Tuesday, August 16, 2011

Gender and Genetics as Sources of Attitudes Toward Science and Politics

Who is in charge of Science: Men view "Time" as more fixed, "Reality" as
less real, and "Order" as less ordered

Ira Trofimova, Cognitive Systems Research, forthcoming

Abstract: There is a controversy about the factors underlying male predominance in mathematics, natural and engineering sciences. Our study of meaning attribution, conducted in Canada, China and Russia showed that men had a consistent tendency to estimate natural phenomena (even time-related) as more fixed and limited, less real (even "Reality") and less complex (even "Complexity") than women. Concepts related to classical mechanics received significantly more positive estimations by men than by women, but phenomena related to development and reality were assessed more positively by women than by men. We argue that the methods and language of science, which historically were developed by men, were affected by a tendency of men to reduce natural phenomena to structures with Lego-like components, and to mechanical aspects of their interaction.

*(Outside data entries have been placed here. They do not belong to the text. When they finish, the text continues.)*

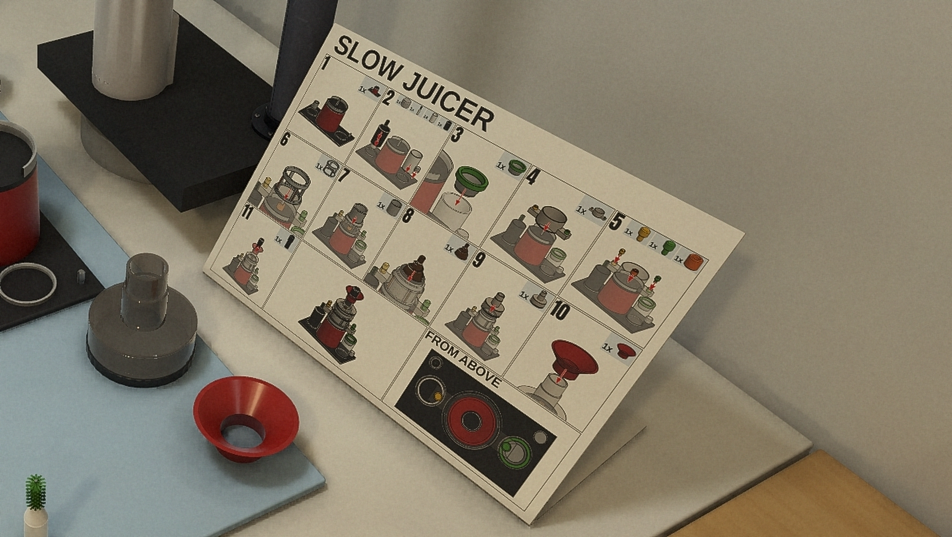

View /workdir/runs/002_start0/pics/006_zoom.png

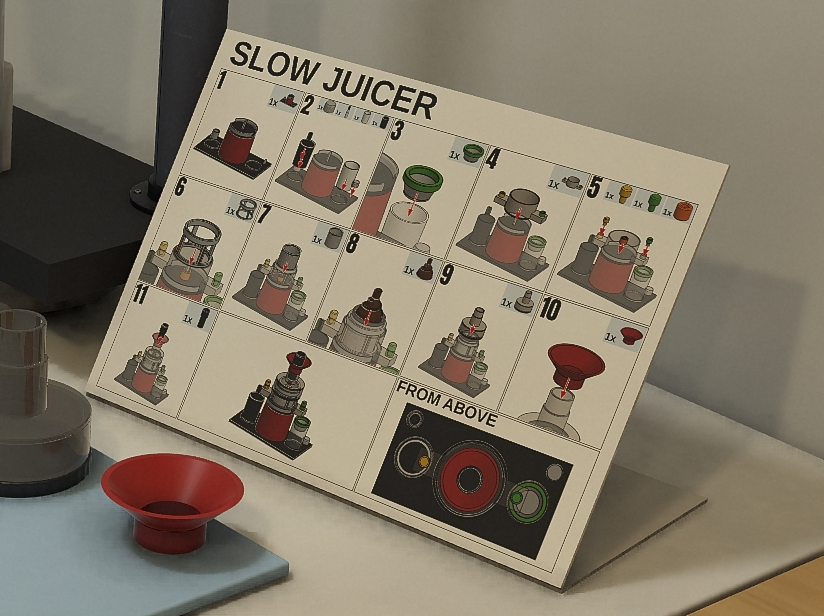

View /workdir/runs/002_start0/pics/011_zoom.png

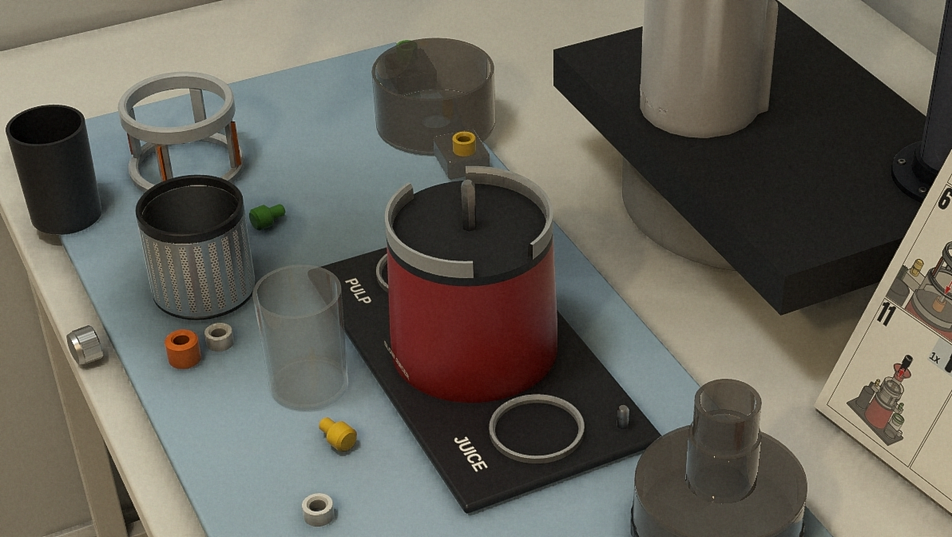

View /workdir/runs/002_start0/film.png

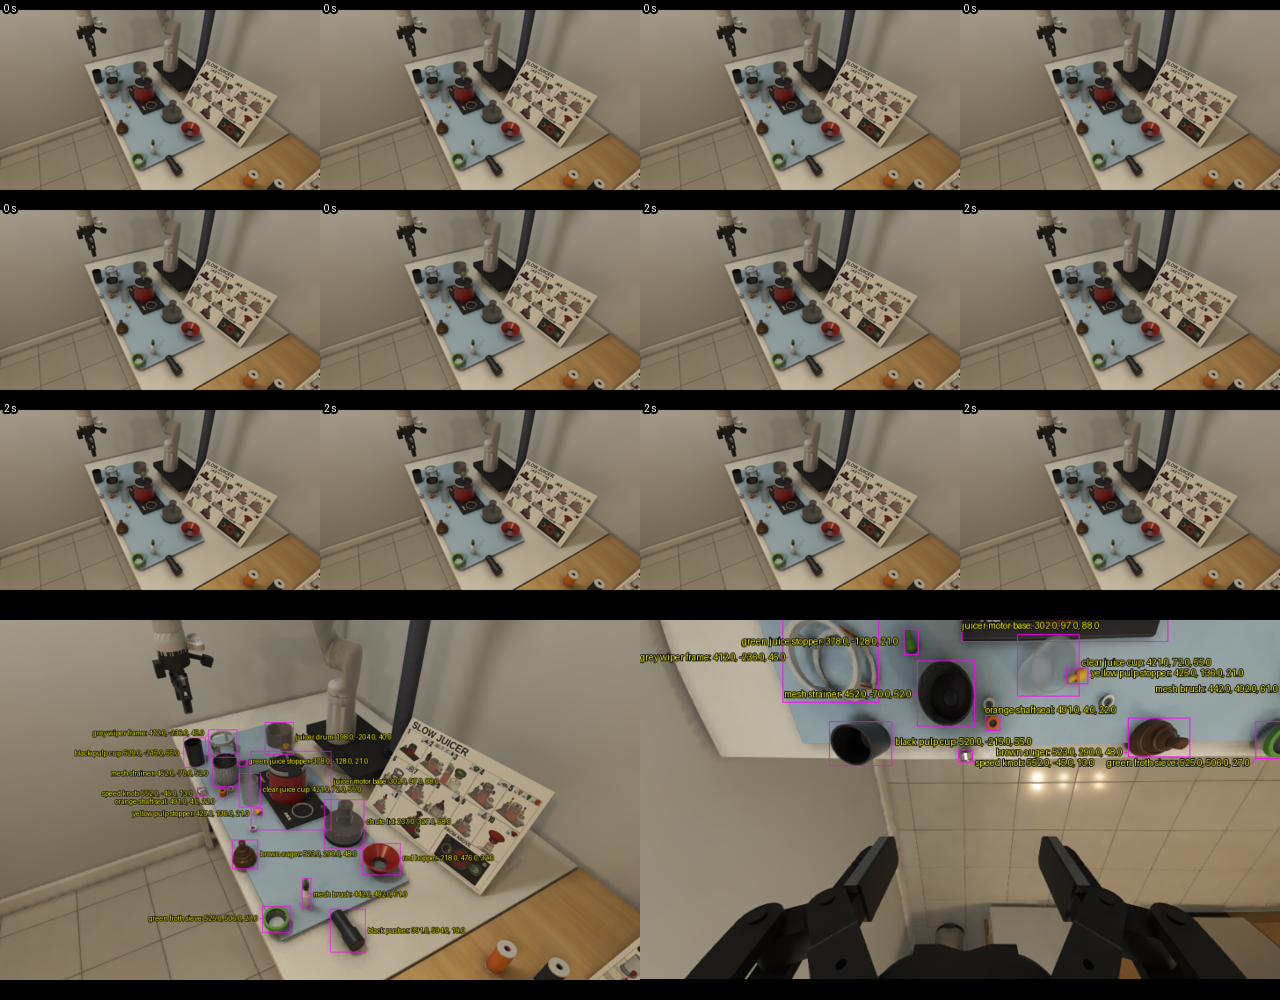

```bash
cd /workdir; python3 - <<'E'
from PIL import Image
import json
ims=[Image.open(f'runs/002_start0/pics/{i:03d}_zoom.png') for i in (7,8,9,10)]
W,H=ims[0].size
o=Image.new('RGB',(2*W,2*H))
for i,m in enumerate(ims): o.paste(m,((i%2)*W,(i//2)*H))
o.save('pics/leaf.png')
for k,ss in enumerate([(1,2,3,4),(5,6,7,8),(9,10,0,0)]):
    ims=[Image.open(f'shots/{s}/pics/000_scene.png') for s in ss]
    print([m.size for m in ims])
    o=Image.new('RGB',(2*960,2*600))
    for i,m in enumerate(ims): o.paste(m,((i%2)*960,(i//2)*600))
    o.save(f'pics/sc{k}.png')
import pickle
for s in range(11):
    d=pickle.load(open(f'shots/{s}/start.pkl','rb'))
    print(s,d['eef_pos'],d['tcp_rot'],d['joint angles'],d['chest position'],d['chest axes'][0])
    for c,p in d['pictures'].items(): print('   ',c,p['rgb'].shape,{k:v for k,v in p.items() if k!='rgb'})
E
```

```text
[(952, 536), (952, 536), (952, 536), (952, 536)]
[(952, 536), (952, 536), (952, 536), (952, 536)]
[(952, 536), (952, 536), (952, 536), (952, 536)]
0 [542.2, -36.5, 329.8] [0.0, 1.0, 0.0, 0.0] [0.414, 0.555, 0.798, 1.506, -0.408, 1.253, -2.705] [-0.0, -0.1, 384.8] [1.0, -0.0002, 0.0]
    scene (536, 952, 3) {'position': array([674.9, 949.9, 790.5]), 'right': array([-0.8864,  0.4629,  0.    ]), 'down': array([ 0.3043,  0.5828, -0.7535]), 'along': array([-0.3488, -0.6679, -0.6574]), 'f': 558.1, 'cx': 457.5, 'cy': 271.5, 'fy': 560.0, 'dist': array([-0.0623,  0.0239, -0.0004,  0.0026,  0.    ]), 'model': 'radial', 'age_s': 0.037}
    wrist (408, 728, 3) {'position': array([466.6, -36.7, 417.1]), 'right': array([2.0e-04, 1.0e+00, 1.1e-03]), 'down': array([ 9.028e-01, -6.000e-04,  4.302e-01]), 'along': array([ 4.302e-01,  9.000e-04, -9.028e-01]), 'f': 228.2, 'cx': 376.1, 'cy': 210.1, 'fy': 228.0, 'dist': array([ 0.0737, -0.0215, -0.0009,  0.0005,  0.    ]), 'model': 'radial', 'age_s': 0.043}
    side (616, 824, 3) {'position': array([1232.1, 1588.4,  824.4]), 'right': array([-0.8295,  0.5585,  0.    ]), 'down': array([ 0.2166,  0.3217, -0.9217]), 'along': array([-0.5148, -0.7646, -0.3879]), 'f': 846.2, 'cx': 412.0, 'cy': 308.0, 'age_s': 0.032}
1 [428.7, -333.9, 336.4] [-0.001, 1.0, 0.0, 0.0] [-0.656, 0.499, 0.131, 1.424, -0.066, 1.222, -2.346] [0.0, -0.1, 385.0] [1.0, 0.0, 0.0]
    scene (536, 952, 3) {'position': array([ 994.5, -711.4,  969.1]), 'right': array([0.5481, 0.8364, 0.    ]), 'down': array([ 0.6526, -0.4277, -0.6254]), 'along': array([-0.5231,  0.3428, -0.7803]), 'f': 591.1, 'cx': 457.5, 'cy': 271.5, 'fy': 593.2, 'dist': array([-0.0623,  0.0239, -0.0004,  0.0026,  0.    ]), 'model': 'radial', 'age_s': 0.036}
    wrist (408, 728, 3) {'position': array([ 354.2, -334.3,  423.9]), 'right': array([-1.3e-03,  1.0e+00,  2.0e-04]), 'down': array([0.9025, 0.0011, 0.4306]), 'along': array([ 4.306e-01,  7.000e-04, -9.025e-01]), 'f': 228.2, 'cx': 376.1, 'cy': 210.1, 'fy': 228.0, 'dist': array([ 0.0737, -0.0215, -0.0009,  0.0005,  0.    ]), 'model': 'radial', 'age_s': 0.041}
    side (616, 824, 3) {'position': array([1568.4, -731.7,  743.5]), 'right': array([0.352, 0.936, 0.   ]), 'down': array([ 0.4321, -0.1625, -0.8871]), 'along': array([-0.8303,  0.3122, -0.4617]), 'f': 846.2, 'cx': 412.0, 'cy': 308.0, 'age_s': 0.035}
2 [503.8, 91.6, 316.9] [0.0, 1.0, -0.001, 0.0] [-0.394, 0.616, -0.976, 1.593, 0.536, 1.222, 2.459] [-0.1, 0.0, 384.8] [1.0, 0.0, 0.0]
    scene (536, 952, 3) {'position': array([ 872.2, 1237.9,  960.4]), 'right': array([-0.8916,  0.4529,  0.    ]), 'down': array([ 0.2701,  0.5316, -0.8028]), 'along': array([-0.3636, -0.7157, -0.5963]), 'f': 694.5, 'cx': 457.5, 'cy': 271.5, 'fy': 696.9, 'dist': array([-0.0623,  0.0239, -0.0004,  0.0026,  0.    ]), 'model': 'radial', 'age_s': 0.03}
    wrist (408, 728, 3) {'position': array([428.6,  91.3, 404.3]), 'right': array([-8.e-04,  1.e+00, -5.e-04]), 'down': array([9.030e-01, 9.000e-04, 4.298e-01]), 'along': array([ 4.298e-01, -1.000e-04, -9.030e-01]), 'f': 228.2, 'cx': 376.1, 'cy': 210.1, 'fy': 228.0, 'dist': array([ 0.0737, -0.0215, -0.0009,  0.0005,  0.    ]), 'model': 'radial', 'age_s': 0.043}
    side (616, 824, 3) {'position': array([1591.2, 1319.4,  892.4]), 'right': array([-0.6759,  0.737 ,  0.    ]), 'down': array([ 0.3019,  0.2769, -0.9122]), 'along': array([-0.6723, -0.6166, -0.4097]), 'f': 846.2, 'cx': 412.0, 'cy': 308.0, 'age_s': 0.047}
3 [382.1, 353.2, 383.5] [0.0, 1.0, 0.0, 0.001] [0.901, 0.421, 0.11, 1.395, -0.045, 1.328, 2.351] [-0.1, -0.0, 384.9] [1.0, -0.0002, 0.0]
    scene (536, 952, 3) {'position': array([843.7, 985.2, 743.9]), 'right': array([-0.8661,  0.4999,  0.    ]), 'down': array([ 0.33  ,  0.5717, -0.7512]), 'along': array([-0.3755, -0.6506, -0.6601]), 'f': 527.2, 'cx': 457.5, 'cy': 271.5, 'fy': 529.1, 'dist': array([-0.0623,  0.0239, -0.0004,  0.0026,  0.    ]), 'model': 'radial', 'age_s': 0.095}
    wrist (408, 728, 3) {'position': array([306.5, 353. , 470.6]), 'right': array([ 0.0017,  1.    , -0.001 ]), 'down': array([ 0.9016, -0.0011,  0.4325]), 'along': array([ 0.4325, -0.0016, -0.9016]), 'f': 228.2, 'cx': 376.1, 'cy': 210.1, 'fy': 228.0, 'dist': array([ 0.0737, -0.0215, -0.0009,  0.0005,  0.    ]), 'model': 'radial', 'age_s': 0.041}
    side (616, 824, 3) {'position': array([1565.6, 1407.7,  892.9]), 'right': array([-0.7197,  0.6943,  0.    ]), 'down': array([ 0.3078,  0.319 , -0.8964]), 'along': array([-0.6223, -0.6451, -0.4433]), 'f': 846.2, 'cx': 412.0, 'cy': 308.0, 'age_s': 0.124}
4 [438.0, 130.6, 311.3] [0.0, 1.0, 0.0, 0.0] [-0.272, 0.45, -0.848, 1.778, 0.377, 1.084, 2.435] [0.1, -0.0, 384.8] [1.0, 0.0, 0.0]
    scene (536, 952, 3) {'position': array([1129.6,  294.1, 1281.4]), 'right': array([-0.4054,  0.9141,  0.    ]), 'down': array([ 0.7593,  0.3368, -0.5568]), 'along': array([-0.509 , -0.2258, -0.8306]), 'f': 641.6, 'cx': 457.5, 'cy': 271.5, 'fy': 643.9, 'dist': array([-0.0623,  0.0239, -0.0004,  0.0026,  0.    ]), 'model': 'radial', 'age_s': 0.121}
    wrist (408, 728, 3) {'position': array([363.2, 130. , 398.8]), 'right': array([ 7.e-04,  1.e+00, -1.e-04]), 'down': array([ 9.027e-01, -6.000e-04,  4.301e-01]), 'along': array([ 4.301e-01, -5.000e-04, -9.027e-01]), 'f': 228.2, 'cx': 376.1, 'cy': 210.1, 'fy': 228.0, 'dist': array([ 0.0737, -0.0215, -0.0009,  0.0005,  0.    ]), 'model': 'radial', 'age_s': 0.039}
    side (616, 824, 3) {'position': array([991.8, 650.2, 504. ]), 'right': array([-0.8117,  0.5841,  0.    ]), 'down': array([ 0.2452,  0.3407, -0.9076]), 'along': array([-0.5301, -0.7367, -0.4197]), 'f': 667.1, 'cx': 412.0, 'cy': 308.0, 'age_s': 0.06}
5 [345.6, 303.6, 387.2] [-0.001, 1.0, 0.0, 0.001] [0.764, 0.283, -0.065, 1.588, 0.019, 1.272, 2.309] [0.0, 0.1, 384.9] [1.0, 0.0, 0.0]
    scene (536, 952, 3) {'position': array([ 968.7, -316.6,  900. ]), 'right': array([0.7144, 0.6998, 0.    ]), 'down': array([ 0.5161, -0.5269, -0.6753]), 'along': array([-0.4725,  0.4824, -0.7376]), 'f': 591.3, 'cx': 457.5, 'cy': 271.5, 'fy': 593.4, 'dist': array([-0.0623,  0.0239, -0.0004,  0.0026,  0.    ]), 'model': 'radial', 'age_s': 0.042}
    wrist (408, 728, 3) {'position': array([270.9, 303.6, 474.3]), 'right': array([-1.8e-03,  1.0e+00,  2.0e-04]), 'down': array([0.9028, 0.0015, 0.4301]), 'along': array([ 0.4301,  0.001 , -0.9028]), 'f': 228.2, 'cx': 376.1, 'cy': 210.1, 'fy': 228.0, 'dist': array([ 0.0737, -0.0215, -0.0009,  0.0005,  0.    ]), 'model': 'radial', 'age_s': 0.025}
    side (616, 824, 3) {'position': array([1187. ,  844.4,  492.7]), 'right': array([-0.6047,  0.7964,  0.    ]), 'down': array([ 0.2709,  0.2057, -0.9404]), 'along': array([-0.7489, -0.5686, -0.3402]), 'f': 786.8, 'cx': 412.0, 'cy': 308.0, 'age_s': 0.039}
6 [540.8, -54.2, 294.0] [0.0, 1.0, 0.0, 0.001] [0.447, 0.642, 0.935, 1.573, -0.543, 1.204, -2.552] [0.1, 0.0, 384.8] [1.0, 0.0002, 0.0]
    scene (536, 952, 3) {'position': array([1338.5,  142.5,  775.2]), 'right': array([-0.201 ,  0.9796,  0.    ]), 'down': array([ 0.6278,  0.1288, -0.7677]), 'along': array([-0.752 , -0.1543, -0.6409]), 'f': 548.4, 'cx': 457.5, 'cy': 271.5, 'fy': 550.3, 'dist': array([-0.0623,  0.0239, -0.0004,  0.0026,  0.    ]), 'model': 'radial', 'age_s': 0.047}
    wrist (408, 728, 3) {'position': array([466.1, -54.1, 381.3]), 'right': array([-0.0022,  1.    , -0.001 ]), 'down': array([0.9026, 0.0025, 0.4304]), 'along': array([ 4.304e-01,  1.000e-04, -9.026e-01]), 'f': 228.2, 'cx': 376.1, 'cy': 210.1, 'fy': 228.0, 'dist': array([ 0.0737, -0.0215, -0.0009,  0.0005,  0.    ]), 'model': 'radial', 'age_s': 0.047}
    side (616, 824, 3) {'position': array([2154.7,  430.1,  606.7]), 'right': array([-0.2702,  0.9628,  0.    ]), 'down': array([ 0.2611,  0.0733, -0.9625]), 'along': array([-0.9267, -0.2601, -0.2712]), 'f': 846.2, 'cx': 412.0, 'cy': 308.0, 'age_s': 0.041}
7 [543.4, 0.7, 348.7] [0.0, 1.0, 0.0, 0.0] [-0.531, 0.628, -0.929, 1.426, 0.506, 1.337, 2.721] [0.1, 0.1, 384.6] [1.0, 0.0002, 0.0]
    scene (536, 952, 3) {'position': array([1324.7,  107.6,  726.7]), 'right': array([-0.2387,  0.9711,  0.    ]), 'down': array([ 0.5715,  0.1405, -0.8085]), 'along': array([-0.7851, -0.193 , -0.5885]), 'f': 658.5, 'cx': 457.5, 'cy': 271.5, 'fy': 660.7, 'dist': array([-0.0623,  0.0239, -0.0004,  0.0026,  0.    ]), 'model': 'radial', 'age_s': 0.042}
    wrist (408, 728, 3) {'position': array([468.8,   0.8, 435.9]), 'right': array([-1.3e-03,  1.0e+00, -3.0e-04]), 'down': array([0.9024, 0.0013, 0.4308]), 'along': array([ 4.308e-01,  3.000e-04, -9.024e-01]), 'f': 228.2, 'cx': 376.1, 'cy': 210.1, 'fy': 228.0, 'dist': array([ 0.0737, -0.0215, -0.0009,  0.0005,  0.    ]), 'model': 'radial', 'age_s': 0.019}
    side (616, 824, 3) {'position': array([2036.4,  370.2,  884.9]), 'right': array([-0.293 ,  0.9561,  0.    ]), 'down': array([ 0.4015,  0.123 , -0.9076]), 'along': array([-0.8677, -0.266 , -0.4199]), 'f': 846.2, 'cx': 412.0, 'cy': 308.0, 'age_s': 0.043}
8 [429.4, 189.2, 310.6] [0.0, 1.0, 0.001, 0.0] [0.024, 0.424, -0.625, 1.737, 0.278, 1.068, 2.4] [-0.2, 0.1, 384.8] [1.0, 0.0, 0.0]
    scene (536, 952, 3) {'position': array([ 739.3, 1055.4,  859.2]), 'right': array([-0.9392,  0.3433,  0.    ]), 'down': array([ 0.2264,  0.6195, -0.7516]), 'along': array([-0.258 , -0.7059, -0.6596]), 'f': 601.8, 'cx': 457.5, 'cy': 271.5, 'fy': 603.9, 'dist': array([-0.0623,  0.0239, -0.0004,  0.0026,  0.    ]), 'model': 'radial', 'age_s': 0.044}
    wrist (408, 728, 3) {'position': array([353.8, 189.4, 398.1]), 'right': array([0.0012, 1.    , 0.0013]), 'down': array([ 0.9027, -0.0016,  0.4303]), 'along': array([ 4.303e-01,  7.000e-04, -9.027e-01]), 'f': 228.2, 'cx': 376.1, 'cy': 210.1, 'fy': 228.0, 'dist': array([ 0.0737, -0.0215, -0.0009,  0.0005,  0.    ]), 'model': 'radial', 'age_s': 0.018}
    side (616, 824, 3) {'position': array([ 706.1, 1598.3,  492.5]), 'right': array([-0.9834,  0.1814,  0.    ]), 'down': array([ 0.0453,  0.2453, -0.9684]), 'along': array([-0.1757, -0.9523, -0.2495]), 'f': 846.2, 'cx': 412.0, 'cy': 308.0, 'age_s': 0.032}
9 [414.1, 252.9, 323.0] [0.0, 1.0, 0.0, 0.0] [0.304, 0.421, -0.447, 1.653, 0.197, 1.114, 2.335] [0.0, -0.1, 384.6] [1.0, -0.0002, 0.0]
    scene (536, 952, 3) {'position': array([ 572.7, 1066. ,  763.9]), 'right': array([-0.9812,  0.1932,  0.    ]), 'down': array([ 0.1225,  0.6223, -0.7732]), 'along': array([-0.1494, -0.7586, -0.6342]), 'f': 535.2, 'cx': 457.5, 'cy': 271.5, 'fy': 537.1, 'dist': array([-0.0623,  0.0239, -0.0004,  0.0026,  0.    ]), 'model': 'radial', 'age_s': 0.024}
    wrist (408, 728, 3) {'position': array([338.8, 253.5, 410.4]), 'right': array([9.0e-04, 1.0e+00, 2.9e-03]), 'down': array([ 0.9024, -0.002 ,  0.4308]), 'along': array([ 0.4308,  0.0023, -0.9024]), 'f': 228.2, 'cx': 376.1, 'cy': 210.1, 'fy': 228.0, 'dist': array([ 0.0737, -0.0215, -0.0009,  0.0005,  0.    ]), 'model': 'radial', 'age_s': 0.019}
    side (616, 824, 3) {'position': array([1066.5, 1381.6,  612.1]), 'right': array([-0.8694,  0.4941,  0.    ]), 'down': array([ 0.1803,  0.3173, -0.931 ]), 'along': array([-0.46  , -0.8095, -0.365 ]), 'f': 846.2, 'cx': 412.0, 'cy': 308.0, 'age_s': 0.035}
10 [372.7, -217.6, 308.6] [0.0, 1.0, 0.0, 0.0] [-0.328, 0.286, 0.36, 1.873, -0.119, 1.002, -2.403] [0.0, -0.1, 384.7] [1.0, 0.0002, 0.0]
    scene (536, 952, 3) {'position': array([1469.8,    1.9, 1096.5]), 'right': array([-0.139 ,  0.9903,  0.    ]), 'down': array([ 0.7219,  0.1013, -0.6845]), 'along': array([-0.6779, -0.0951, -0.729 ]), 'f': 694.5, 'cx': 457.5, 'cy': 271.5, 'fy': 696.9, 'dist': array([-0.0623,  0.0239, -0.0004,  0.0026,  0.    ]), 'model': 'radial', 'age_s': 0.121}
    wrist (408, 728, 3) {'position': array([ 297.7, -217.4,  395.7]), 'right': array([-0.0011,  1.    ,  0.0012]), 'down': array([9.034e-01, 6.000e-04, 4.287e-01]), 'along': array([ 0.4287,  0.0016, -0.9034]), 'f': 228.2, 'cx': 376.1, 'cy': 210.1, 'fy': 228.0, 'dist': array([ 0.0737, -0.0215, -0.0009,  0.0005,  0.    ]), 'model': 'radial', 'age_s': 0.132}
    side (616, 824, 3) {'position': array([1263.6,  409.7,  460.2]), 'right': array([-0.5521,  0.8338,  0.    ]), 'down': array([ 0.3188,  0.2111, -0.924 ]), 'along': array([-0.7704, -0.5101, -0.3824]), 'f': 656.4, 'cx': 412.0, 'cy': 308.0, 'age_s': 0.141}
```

Linking Genetics and Political Attitudes: Reconceptualizing Political Ideology

Kevin Smith et al., Political Psychology, June 2011, Pages 369-397

Abstract: In this paper, we trace the route by which genetics could ultimately connect to issue attitudes and suggest that central to this connection are chronic dispositional preferences for mass-scale social rules, order, and conduct-what we label political ideology. The need to resolve bedrock social dilemmas concerning such matters as leadership style, protection from outgroups, and the degree to which norms of conduct are malleable, is present in any large-scale social unit at any time. This universality is important in that it leaves open the possibility that genetics could influence stances on issues of the day. Here, we measure orientation to these bedrock principles in two ways-a survey of conscious, self-reported positions and an implicit association test (IAT) of latent orientations toward fixed or flexible rules of social conduct. In an initial test, both measures were predictive of stances on issues of the day as well as of ideological self-labeling, thereby suggesting that the heritability of specific issue attitudes could be the result of the heritability of general orientations toward bedrock principles of mass-scale group life.